Engarzado en el sortilegio de las ideas, inconscientemente entro en la dilucidación del valor inconmensurable, casi mítico, de los vocablos. La palabra, en sí, tiene fuerza tan viva y contundente que asemeja a un proyectil en cuanto transciende de nuestros labios. La historia de la humanidad gira, desenvuelve, forja, crea y destruye al socaire de esa fuerza inmanente que posee el vocablo. Y como si se tratase de un dios omnipotente le rendimos adoración en el ara en que se postra nuestra pequeñez y estulticia. El 'sí' y el 'no', para el mortal, adquiere igual contundencia que tiene el volcán para la corteza terrestre.
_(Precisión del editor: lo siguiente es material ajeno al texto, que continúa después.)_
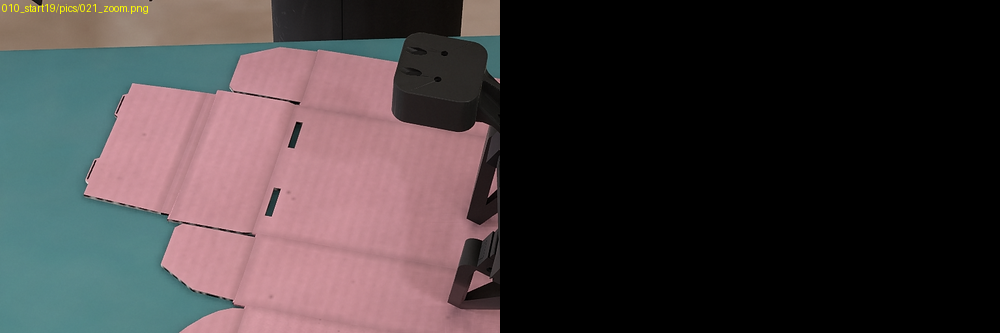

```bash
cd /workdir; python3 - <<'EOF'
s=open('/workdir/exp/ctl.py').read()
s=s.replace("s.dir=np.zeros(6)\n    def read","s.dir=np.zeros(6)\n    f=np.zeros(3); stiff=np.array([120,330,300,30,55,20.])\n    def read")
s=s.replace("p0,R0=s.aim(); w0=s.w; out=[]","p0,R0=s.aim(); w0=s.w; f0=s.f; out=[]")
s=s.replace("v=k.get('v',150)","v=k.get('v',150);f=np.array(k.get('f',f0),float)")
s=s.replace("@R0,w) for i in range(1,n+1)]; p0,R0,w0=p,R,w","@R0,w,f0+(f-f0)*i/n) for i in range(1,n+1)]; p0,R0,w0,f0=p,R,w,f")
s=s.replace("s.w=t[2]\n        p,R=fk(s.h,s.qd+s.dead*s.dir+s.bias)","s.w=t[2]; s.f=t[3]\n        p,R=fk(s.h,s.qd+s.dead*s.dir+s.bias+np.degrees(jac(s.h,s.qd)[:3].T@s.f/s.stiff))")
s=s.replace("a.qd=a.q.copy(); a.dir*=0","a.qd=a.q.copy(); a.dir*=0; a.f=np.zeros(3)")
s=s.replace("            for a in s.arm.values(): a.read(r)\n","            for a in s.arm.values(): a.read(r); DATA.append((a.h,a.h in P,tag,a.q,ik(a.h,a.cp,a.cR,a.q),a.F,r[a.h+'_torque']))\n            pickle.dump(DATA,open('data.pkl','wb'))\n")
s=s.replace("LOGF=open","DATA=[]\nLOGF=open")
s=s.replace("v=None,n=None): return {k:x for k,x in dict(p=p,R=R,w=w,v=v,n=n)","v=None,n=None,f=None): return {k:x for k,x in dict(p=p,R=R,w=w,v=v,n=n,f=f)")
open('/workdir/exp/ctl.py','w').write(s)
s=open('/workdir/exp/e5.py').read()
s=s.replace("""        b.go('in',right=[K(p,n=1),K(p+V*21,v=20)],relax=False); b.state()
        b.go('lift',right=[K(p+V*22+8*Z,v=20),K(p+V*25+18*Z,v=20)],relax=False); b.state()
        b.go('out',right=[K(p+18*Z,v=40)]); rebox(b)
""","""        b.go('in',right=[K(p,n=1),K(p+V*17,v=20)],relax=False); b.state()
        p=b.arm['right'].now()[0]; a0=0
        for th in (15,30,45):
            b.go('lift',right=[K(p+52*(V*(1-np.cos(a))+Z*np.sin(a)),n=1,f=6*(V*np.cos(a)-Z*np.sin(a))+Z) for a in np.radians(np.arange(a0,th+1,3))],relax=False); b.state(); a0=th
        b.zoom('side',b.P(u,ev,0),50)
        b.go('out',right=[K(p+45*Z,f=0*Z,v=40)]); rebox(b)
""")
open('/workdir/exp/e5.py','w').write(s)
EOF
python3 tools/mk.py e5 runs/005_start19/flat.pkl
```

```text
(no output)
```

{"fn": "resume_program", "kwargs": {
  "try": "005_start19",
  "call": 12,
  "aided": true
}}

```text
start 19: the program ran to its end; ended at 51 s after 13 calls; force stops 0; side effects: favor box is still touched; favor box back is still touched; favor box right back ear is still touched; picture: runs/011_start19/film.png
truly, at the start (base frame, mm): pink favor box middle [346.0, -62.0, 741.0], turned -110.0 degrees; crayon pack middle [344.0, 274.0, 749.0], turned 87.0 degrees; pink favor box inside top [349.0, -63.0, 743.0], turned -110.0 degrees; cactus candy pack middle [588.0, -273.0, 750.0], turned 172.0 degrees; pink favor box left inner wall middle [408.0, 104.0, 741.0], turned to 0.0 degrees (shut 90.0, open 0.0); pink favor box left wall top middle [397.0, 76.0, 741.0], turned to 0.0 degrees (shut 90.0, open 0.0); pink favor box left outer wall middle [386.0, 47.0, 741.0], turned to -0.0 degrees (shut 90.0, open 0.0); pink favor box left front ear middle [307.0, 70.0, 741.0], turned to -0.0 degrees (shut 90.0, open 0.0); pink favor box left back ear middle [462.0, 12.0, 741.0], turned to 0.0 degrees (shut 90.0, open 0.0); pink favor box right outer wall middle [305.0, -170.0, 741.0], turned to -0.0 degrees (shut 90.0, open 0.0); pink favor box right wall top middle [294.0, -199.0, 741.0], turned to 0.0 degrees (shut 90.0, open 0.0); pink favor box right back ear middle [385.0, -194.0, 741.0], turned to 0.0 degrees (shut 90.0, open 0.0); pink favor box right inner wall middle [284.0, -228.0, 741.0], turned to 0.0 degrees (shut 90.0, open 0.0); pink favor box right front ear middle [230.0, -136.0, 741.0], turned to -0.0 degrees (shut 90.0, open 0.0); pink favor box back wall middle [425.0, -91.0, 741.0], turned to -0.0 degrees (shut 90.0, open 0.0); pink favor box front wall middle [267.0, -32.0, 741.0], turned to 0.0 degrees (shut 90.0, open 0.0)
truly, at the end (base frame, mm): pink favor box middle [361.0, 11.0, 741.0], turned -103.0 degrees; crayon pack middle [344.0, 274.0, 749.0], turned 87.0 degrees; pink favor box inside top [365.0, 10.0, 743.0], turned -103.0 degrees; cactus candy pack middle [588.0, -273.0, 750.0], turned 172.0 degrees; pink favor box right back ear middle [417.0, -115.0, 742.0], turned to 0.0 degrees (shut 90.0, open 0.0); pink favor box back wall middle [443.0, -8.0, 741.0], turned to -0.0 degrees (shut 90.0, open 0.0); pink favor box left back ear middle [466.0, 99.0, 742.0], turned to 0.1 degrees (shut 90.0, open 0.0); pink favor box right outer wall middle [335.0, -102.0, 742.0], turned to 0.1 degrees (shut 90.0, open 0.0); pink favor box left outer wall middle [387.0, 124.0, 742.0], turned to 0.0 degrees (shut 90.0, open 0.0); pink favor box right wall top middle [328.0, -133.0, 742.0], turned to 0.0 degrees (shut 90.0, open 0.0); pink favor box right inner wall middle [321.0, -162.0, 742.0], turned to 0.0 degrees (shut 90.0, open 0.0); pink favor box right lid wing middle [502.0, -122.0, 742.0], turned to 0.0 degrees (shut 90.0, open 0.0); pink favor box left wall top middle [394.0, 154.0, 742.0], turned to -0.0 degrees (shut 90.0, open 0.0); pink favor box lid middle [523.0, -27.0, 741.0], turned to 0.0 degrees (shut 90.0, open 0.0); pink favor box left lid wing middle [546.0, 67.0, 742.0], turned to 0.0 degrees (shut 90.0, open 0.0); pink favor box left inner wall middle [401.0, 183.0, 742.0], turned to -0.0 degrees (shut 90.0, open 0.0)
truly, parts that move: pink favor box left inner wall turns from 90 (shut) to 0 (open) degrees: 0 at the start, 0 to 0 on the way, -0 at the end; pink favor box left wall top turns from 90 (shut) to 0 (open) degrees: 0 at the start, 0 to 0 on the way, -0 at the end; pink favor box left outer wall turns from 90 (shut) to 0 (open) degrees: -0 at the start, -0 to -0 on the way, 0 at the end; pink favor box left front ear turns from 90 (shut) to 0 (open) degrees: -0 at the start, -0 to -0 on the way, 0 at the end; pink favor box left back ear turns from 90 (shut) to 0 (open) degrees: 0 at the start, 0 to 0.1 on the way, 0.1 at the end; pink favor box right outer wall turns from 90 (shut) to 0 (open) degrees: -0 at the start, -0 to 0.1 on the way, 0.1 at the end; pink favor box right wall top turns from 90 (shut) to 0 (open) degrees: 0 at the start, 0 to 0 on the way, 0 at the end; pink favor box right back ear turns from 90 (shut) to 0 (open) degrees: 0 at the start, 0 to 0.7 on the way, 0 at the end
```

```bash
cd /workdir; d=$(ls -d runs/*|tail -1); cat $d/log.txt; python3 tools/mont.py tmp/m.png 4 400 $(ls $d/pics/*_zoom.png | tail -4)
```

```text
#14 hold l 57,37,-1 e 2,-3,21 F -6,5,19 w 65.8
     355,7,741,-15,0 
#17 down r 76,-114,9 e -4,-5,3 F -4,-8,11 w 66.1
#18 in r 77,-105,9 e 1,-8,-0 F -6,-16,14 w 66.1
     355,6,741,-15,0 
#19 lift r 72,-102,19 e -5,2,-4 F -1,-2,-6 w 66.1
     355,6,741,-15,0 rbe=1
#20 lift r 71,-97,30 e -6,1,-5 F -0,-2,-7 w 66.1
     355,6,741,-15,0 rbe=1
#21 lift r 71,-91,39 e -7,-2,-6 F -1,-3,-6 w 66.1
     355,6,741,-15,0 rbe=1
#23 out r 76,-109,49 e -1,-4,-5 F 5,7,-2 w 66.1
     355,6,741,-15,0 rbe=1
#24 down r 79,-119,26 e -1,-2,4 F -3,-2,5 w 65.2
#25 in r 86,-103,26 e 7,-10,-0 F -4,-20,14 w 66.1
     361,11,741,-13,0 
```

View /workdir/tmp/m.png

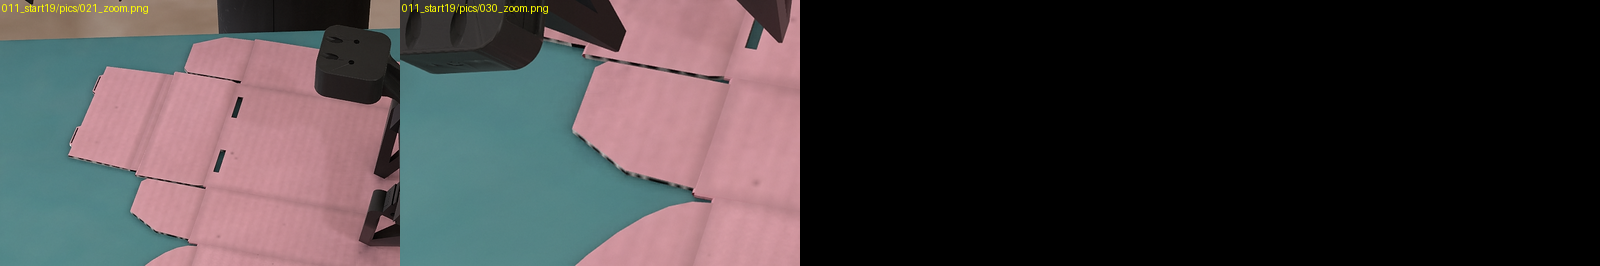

Entraña el ser o el no ser, la vida o la muerte, la felicidad o la desgracia, el éxito o el fracaso... La distinta composición explosiva de que nos servimos para lanzar ese proyectil altera radicalmente los efectos que produce, según en la misma intervenga: duro diamante, maleable oro, pesado plomo, consistente hierro, corrosivo ácido, pegadiza goma, deslizadiza vaselina, aromático perfume, templado acero... La inflexión en la voz constituye el crisol donde funden esos materiales, que asume el privilegio de dotar al vocablo de distinto significado según cada caso. De ahí, el temor reverencial que inspira la palabra escrita, porque le falta acento vital, dejándola desnuda, constreñida a su acepción semántica. No es lo mismo espetar a una mujer: ¡eres una puta!, que en el fragor de la fornicación incentivarla con la expresión: ¡sigue, mi puta adorada!
¡Mira por donde, el cúmulo de vivas palabras, como detritus, inmundicias, etc., que al iniciar este soliloquio interferían en mis pensamientos, me arrastran a divagar sobre el valor intrínseco y extrínseco de la palabra y la transcendencia ecuménica que ésta adquiere en el caracterismo de la humanidad!